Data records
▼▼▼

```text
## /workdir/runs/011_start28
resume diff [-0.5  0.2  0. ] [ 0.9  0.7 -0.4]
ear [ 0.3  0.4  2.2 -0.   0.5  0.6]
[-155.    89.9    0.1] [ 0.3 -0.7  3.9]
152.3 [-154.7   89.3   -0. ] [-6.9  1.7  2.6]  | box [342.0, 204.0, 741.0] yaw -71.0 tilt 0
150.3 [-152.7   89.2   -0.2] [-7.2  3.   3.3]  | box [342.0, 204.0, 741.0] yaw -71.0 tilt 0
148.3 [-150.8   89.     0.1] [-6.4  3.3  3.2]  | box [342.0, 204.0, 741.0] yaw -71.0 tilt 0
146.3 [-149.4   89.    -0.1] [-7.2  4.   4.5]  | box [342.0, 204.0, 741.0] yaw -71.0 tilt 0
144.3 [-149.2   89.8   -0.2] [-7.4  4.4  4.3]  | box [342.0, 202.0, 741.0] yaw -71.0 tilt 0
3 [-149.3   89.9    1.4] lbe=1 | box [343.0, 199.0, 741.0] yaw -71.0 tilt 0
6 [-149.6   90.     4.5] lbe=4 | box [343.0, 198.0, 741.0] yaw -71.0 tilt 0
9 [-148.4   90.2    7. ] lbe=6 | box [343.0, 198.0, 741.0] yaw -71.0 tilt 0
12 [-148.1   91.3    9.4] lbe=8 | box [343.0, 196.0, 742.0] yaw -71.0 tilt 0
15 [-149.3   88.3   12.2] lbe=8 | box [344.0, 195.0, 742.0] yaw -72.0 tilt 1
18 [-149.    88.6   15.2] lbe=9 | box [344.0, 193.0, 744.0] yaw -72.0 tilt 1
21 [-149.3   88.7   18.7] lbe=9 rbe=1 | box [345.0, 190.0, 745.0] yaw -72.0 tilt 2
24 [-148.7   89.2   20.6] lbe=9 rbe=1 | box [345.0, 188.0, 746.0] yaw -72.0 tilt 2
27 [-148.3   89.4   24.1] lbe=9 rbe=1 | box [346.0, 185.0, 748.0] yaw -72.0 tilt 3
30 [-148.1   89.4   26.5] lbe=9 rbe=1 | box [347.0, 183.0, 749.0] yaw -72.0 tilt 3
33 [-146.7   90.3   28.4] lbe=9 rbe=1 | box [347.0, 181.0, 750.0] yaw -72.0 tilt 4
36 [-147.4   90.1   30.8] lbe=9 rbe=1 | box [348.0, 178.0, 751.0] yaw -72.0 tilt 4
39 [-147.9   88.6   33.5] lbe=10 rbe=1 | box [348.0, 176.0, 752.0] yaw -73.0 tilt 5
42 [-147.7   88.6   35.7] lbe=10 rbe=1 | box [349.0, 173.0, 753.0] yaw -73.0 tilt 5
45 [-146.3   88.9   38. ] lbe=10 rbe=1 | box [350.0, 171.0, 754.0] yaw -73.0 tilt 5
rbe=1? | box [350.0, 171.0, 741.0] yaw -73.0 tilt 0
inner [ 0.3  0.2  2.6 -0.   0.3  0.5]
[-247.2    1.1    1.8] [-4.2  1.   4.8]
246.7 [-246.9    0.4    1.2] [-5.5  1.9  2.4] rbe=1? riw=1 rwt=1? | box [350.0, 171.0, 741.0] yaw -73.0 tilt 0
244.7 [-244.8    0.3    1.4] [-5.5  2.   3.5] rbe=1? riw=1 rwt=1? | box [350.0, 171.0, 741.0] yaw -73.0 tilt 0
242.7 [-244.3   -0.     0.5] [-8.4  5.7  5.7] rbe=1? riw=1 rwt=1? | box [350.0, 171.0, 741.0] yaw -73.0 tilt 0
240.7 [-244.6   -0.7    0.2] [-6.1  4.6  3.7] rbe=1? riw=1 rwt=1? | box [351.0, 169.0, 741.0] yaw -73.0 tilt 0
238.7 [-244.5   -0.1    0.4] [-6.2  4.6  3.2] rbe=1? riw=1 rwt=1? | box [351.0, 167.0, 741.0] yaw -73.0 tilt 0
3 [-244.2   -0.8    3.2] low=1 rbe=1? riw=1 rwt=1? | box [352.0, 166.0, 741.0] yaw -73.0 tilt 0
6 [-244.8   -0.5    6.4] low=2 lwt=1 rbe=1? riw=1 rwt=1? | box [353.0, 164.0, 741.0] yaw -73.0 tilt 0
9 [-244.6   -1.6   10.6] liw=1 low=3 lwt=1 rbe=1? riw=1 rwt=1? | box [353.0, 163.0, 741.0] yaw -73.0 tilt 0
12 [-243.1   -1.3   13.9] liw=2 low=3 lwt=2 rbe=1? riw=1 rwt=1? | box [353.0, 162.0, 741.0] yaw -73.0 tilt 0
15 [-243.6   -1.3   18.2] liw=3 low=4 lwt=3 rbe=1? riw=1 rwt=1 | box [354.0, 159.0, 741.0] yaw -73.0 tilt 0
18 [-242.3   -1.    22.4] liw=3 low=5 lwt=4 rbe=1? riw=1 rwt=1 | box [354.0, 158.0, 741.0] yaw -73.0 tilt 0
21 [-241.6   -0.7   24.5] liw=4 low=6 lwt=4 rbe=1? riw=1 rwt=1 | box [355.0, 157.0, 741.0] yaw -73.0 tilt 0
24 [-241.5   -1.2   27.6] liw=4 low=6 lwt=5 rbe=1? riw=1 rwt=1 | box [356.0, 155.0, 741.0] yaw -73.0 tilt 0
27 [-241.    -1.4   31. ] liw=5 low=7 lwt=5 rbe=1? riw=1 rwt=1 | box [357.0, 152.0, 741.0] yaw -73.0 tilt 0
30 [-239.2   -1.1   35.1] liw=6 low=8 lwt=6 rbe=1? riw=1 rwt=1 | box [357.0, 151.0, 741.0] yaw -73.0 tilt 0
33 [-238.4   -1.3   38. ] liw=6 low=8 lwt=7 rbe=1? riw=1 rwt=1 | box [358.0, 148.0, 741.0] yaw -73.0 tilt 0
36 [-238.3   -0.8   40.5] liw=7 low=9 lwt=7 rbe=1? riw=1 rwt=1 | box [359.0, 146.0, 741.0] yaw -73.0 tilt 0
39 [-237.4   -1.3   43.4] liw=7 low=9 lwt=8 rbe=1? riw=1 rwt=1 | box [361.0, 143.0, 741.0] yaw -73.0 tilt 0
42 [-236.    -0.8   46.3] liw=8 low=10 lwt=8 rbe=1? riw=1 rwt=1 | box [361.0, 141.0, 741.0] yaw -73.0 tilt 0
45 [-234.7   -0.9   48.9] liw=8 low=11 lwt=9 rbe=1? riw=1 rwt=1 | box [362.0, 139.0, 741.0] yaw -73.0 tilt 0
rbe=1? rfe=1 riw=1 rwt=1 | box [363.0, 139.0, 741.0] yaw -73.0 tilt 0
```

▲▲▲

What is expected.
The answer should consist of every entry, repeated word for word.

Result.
```text
## /workdir/runs/011_start28
resume diff [-0.5  0.2  0. ] [ 0.9  0.7 -0.4]
ear [ 0.3  0.4  2.2 -0.   0.5  0.6]
[-155.    89.9    0.1] [ 0.3 -0.7  3.9]
152.3 [-154.7   89.3   -0. ] [-6.9  1.7  2.6]  | box [342.0, 204.0, 741.0] yaw -71.0 tilt 0
150.3 [-152.7   89.2   -0.2] [-7.2  3.   3.3]  | box [342.0, 204.0, 741.0] yaw -71.0 tilt 0
148.3 [-150.8   89.     0.1] [-6.4  3.3  3.2]  | box [342.0, 204.0, 741.0] yaw -71.0 tilt 0
146.3 [-149.4   89.    -0.1] [-7.2  4.   4.5]  | box [342.0, 204.0, 741.0] yaw -71.0 tilt 0
144.3 [-149.2   89.8   -0.2] [-7.4  4.4  4.3]  | box [342.0, 202.0, 741.0] yaw -71.0 tilt 0
3 [-149.3   89.9    1.4] lbe=1 | box [343.0, 199.0, 741.0] yaw -71.0 tilt 0
6 [-149.6   90.     4.5] lbe=4 | box [343.0, 198.0, 741.0] yaw -71.0 tilt 0
9 [-148.4   90.2    7. ] lbe=6 | box [343.0, 198.0, 741.0] yaw -71.0 tilt 0
12 [-148.1   91.3    9.4] lbe=8 | box [343.0, 196.0, 742.0] yaw -71.0 tilt 0
15 [-149.3   88.3   12.2] lbe=8 | box [344.0, 195.0, 742.0] yaw -72.0 tilt 1
18 [-149.    88.6   15.2] lbe=9 | box [344.0, 193.0, 744.0] yaw -72.0 tilt 1
21 [-149.3   88.7   18.7] lbe=9 rbe=1 | box [345.0, 190.0, 745.0] yaw -72.0 tilt 2
24 [-148.7   89.2   20.6] lbe=9 rbe=1 | box [345.0, 188.0, 746.0] yaw -72.0 tilt 2
27 [-148.3   89.4   24.1] lbe=9 rbe=1 | box [346.0, 185.0, 748.0] yaw -72.0 tilt 3
30 [-148.1   89.4   26.5] lbe=9 rbe=1 | box [347.0, 183.0, 749.0] yaw -72.0 tilt 3
33 [-146.7   90.3   28.4] lbe=9 rbe=1 | box [347.0, 181.0, 750.0] yaw -72.0 tilt 4
36 [-147.4   90.1   30.8] lbe=9 rbe=1 | box [348.0, 178.0, 751.0] yaw -72.0 tilt 4
39 [-147.9   88.6   33.5] lbe=10 rbe=1 | box [348.0, 176.0, 752.0] yaw -73.0 tilt 5
42 [-147.7   88.6   35.7] lbe=10 rbe=1 | box [349.0, 173.0, 753.0] yaw -73.0 tilt 5
45 [-146.3   88.9   38. ] lbe=10 rbe=1 | box [350.0, 171.0, 754.0] yaw -73.0 tilt 5
rbe=1? | box [350.0, 171.0, 741.0] yaw -73.0 tilt 0
inner [ 0.3  0.2  2.6 -0.   0.3  0.5]
[-247.2    1.1    1.8] [-4.2  1.   4.8]
246.7 [-246.9    0.4    1.2] [-5.5  1.9  2.4] rbe=1? riw=1 rwt=1? | box [350.0, 171.0, 741.0] yaw -73.0 tilt 0
244.7 [-244.8    0.3    1.4] [-5.5  2.   3.5] rbe=1? riw=1 rwt=1? | box [350.0, 171.0, 741.0] yaw -73.0 tilt 0
242.7 [-244.3   -0.     0.5] [-8.4  5.7  5.7] rbe=1? riw=1 rwt=1? | box [350.0, 171.0, 741.0] yaw -73.0 tilt 0
240.7 [-244.6   -0.7    0.2] [-6.1  4.6  3.7] rbe=1? riw=1 rwt=1? | box [351.0, 169.0, 741.0] yaw -73.0 tilt 0
238.7 [-244.5   -0.1    0.4] [-6.2  4.6  3.2] rbe=1? riw=1 rwt=1? | box [351.0, 167.0, 741.0] yaw -73.0 tilt 0
3 [-244.2   -0.8    3.2] low=1 rbe=1? riw=1 rwt=1? | box [352.0, 166.0, 741.0] yaw -73.0 tilt 0
6 [-244.8   -0.5    6.4] low=2 lwt=1 rbe=1? riw=1 rwt=1? | box [353.0, 164.0, 741.0] yaw -73.0 tilt 0
9 [-244.6   -1.6   10.6] liw=1 low=3 lwt=1 rbe=1? riw=1 rwt=1? | box [353.0, 163.0, 741.0] yaw -73.0 tilt 0
12 [-243.1   -1.3   13.9] liw=2 low=3 lwt=2 rbe=1? riw=1 rwt=1? | box [353.0, 162.0, 741.0] yaw -73.0 tilt 0
15 [-243.6   -1.3   18.2] liw=3 low=4 lwt=3 rbe=1? riw=1 rwt=1 | box [354.0, 159.0, 741.0] yaw -73.0 tilt 0
18 [-242.3   -1.    22.4] liw=3 low=5 lwt=4 rbe=1? riw=1 rwt=1 | box [354.0, 158.0, 741.0] yaw -73.0 tilt 0
21 [-241.6   -0.7   24.5] liw=4 low=6 lwt=4 rbe=1? riw=1 rwt=1 | box [355.0, 157.0, 741.0] yaw -73.0 tilt 0
24 [-241.5   -1.2   27.6] liw=4 low=6 lwt=5 rbe=1? riw=1 rwt=1 | box [356.0, 155.0, 741.0] yaw -73.0 tilt 0
27 [-241.    -1.4   31. ] liw=5 low=7 lwt=5 rbe=1? riw=1 rwt=1 | box [357.0, 152.0, 741.0] yaw -73.0 tilt 0
30 [-239.2   -1.1   35.1] liw=6 low=8 lwt=6 rbe=1? riw=1 rwt=1 | box [357.0, 151.0, 741.0] yaw -73.0 tilt 0
33 [-238.4   -1.3   38. ] liw=6 low=8 lwt=7 rbe=1? riw=1 rwt=1 | box [358.0, 148.0, 741.0] yaw -73.0 tilt 0
36 [-238.3   -0.8   40.5] liw=7 low=9 lwt=7 rbe=1? riw=1 rwt=1 | box [359.0, 146.0, 741.0] yaw -73.0 tilt 0
39 [-237.4   -1.3   43.4] liw=7 low=9 lwt=8 rbe=1? riw=1 rwt=1 | box [361.0, 143.0, 741.0] yaw -73.0 tilt 0
42 [-236.    -0.8   46.3] liw=8 low=10 lwt=8 rbe=1? riw=1 rwt=1 | box [361.0, 141.0, 741.0] yaw -73.0 tilt 0
45 [-234.7   -0.9   48.9] liw=8 low=11 lwt=9 rbe=1? riw=1 rwt=1 | box [362.0, 139.0, 741.0] yaw -73.0 tilt 0
rbe=1? rfe=1 riw=1 rwt=1 | box [363.0, 139.0, 741.0] yaw -73.0 tilt 0
```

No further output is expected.